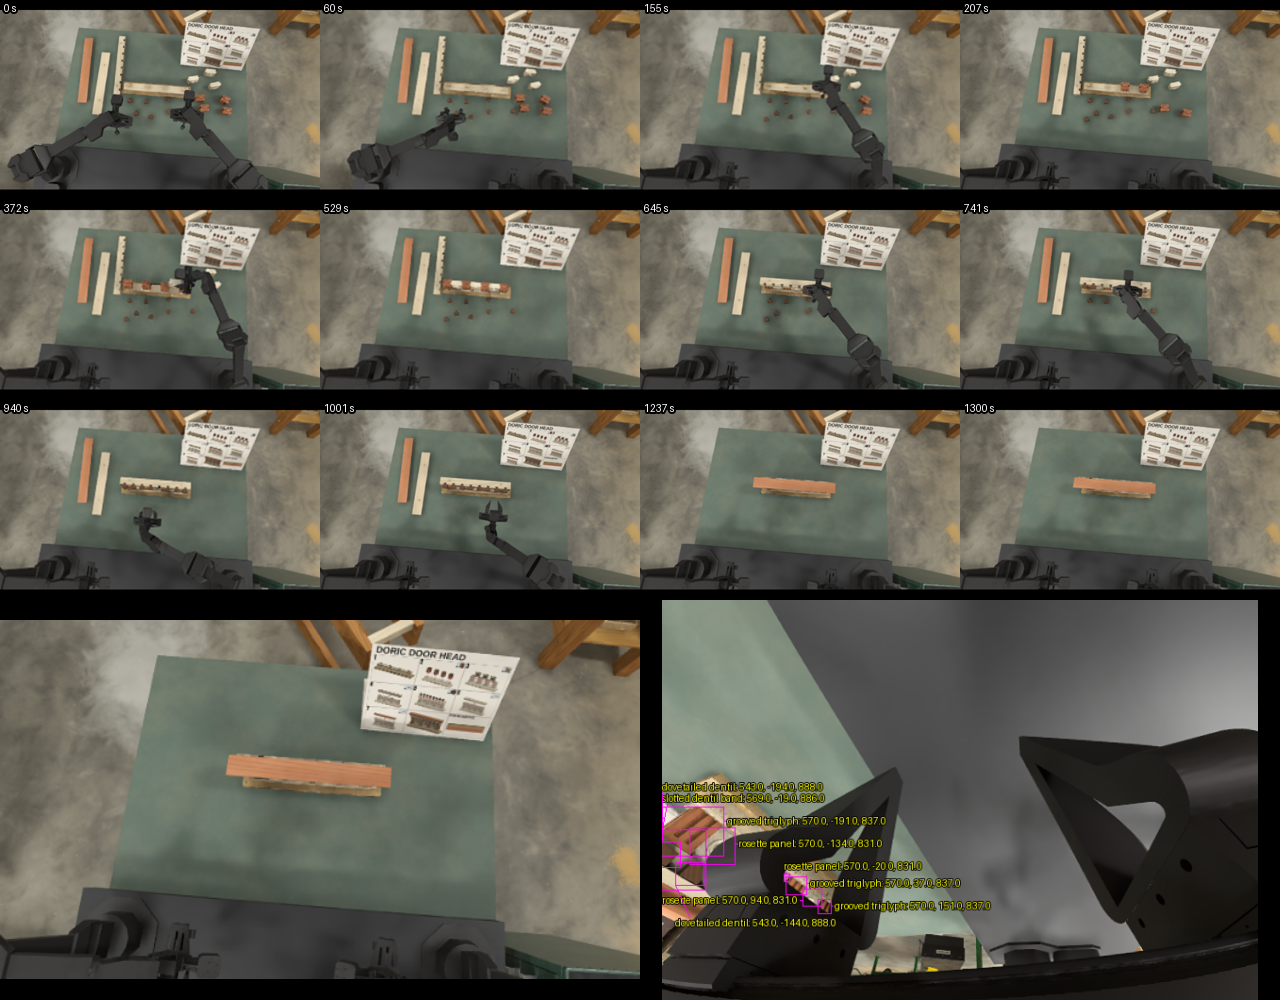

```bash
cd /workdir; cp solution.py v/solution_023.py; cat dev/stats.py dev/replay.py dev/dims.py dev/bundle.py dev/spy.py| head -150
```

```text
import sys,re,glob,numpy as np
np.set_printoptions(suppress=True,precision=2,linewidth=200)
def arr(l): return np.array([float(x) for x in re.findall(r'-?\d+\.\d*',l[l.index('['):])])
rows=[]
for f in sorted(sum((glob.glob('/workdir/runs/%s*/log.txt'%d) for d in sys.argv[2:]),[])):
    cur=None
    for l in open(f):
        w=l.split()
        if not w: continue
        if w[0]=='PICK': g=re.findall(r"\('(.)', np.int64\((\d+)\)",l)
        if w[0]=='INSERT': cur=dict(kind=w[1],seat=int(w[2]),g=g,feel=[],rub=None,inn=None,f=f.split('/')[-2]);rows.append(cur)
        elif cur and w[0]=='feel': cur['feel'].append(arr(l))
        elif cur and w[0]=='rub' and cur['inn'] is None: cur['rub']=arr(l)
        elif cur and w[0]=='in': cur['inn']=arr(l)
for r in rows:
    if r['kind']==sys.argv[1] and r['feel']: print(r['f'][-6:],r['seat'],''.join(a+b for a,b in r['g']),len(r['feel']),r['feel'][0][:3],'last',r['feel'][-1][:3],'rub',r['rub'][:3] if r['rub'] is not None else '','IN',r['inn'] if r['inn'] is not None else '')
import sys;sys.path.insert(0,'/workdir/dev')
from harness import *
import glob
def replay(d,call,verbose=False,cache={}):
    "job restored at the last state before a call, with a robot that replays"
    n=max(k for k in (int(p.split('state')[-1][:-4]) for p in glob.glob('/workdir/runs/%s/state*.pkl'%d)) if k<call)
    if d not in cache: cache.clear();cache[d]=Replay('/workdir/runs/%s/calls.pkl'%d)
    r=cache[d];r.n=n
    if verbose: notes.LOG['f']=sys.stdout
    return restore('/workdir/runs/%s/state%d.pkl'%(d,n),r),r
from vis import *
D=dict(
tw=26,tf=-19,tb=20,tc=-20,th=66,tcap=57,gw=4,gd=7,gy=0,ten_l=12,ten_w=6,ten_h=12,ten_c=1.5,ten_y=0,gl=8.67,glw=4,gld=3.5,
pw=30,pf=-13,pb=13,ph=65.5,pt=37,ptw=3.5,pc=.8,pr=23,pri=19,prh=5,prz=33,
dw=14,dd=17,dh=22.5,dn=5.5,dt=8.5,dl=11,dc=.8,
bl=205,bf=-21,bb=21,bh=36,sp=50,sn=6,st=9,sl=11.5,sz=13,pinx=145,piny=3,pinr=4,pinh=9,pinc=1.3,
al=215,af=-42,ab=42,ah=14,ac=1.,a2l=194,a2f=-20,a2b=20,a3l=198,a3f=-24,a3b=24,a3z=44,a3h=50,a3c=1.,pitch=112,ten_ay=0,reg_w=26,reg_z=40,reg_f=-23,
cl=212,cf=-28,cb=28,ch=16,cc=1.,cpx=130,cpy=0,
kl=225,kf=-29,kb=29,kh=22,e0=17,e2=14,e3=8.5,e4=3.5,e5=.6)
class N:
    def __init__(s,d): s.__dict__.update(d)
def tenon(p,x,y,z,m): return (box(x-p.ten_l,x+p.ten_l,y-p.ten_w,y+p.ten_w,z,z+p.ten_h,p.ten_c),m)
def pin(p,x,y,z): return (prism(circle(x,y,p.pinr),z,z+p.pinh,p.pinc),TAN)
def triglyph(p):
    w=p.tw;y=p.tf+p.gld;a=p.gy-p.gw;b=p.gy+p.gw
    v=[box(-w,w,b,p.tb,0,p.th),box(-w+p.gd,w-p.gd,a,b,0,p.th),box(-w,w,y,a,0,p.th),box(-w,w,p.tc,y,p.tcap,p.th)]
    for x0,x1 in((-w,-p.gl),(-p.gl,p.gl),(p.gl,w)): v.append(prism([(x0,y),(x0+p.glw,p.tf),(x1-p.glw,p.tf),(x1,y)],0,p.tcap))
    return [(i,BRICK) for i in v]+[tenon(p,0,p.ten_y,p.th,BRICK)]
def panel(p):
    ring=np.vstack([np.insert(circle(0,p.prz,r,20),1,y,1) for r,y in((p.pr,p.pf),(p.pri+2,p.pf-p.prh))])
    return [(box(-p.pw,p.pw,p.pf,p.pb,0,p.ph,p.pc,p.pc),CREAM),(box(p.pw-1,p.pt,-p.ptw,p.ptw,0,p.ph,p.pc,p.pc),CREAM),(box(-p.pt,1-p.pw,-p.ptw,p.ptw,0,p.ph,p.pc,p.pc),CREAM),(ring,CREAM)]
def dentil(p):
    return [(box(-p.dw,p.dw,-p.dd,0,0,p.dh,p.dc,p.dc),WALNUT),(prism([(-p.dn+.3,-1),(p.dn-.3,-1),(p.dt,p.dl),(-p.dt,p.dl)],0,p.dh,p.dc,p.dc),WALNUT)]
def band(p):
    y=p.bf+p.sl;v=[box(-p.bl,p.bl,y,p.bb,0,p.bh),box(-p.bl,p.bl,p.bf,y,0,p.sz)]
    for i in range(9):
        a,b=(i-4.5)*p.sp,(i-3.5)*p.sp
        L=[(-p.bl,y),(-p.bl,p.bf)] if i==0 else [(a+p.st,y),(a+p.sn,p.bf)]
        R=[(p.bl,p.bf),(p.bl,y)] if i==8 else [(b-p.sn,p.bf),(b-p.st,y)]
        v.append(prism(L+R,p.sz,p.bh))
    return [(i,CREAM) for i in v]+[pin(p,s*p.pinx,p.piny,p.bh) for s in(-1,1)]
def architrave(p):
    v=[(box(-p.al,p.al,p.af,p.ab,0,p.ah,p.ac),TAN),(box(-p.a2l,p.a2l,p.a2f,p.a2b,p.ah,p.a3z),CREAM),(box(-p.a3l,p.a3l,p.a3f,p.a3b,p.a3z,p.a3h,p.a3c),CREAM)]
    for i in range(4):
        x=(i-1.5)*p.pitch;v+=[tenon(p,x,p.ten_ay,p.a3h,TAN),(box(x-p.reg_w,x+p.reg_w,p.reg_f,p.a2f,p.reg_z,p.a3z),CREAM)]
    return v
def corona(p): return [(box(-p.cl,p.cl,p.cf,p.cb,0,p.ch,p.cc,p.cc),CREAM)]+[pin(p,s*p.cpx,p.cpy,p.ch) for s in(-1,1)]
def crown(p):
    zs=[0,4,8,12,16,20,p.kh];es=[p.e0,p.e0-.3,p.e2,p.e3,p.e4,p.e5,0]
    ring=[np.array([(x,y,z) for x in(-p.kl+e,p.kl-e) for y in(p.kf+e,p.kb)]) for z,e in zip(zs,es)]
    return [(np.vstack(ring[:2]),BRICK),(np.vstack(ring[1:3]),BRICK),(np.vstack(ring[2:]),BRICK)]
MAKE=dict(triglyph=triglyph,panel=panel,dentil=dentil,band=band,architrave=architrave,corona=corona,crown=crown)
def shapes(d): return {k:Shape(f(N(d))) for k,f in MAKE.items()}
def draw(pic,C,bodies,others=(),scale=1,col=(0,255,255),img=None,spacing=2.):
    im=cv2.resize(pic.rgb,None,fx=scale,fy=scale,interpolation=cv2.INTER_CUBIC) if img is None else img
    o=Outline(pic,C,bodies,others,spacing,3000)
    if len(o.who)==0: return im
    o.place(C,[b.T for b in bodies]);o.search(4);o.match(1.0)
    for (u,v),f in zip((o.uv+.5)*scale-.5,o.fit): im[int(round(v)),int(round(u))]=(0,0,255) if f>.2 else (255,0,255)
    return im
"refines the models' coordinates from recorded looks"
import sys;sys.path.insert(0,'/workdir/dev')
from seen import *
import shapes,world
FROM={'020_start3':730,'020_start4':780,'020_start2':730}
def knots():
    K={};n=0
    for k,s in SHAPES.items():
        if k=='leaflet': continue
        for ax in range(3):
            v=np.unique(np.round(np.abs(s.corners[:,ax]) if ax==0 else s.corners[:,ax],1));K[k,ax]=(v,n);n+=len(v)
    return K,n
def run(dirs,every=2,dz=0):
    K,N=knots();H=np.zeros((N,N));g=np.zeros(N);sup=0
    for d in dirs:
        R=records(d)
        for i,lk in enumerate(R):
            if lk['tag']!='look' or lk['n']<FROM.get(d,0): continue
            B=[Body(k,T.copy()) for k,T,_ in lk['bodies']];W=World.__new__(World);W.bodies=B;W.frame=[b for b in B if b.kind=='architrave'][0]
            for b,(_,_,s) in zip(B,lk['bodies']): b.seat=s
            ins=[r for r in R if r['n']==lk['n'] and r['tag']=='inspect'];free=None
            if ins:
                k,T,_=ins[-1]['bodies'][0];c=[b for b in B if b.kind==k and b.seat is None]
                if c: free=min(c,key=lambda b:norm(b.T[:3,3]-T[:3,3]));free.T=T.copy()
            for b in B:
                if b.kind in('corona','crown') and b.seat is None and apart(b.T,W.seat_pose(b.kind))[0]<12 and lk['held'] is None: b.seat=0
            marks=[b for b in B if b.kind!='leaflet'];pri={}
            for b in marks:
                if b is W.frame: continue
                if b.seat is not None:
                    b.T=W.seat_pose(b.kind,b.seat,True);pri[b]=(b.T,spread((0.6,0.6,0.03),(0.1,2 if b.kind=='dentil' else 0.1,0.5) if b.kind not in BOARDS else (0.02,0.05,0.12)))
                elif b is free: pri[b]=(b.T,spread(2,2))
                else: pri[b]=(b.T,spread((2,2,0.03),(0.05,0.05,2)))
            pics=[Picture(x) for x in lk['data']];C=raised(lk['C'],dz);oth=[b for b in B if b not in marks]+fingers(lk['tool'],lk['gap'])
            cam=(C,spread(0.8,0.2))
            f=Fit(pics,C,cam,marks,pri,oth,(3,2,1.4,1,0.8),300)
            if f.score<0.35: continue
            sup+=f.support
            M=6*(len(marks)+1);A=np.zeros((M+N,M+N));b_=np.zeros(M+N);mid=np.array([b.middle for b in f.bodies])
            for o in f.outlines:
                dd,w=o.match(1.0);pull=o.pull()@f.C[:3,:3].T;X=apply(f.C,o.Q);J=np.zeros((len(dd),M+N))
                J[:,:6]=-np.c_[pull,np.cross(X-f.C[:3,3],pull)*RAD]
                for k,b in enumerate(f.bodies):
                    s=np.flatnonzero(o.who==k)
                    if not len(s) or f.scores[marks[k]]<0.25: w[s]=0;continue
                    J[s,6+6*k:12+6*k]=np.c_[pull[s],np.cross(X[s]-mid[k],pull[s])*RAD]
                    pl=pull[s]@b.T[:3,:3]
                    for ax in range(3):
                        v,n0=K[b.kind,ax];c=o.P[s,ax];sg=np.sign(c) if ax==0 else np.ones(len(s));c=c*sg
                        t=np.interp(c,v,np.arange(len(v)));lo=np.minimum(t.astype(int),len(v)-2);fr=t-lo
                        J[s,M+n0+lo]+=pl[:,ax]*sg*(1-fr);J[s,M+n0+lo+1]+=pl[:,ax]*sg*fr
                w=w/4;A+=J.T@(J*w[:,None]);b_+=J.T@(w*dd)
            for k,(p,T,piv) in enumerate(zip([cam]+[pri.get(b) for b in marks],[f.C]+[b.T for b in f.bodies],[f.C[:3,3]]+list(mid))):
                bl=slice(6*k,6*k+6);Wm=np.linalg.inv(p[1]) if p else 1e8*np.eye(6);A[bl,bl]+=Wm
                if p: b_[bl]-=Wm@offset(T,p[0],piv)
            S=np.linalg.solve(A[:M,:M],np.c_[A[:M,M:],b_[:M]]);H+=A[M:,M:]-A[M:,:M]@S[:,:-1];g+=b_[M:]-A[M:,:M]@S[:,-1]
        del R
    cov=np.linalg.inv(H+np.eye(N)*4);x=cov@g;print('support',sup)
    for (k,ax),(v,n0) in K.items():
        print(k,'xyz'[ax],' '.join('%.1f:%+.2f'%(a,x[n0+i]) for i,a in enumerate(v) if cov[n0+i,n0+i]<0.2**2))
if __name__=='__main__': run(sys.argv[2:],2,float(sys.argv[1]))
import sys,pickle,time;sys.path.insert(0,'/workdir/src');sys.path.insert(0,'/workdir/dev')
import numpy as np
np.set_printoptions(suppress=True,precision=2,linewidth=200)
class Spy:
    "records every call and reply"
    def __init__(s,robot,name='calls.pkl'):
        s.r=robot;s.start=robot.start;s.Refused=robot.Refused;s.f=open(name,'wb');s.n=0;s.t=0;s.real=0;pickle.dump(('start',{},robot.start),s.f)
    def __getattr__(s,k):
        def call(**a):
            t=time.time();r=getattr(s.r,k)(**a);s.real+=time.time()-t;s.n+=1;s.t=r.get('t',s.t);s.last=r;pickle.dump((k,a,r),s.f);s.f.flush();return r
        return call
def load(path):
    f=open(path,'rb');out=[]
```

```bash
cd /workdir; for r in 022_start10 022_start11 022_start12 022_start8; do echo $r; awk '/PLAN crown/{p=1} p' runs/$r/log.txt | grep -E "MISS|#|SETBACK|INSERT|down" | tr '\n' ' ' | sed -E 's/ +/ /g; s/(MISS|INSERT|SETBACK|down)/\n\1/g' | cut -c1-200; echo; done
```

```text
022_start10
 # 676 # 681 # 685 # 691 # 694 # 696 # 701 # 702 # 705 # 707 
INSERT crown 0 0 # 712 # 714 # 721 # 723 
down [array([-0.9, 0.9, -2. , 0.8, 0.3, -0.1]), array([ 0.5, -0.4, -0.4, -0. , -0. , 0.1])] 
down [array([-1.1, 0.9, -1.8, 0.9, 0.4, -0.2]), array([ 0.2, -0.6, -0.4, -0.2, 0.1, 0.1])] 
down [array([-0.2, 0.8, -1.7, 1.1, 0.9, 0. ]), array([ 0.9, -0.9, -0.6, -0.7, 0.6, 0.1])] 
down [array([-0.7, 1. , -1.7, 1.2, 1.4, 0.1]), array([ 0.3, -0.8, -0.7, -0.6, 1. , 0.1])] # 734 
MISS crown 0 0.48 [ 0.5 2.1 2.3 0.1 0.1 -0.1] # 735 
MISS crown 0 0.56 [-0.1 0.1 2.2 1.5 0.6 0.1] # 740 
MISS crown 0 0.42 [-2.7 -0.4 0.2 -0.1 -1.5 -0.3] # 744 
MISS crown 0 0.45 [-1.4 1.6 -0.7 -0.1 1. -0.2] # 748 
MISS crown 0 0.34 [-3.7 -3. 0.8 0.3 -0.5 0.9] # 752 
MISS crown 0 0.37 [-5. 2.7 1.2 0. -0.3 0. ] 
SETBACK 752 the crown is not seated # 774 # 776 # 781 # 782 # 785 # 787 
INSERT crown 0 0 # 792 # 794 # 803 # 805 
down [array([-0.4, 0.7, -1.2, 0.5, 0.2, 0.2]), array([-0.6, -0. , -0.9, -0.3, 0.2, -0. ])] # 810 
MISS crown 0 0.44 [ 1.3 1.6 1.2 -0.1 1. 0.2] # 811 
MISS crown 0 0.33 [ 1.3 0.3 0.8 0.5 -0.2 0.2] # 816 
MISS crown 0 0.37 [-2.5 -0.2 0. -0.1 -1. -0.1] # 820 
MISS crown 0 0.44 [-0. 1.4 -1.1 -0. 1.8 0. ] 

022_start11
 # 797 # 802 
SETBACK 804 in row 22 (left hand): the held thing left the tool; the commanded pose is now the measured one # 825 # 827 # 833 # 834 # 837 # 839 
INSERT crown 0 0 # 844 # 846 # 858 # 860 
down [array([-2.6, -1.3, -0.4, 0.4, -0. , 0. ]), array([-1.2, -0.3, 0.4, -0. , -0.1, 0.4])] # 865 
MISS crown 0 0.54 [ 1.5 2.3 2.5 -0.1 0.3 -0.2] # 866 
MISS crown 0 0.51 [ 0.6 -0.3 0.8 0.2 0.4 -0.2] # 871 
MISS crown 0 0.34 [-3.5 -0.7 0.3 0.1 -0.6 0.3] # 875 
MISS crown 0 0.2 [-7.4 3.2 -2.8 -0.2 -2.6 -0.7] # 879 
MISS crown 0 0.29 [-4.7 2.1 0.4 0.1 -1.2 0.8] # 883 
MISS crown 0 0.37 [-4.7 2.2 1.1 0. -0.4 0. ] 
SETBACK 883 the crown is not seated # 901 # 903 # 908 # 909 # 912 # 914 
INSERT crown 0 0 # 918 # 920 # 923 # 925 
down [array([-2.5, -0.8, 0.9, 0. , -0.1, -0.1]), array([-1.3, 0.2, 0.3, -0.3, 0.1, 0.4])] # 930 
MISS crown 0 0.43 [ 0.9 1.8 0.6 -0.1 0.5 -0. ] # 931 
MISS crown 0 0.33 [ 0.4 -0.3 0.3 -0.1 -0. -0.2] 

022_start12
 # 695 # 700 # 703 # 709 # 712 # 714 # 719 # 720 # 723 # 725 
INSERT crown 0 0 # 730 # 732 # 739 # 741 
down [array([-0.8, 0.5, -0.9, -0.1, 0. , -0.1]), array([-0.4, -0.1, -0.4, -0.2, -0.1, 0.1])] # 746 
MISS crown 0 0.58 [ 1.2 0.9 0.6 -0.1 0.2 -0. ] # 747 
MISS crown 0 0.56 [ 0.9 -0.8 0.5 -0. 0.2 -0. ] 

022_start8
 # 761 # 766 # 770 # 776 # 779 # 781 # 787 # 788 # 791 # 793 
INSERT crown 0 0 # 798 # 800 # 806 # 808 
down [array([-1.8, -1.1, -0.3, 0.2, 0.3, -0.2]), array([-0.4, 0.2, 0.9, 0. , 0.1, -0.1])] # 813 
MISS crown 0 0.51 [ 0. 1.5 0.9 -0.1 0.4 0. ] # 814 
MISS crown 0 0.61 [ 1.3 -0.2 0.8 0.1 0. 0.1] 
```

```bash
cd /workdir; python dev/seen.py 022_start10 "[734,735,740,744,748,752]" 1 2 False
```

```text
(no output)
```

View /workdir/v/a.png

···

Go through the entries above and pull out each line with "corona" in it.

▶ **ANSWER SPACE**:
def corona(p): return [(box(-p.cl,p.cl,p.cf,p.cb,0,p.ch,p.cc,p.cc),CREAM)]+[pin(p,s*p.cpx,p.cpy,p.ch) for s in(-1,1)]
MAKE=dict(triglyph=triglyph,panel=panel,dentil=dentil,band=band,architrave=architrave,corona=corona,crown=crown)
                if b.kind in('corona','crown') and b.seat is None and apart(b.T,W.seat_pose(b.kind))[0]<12 and lk['held'] is None: b.seat=0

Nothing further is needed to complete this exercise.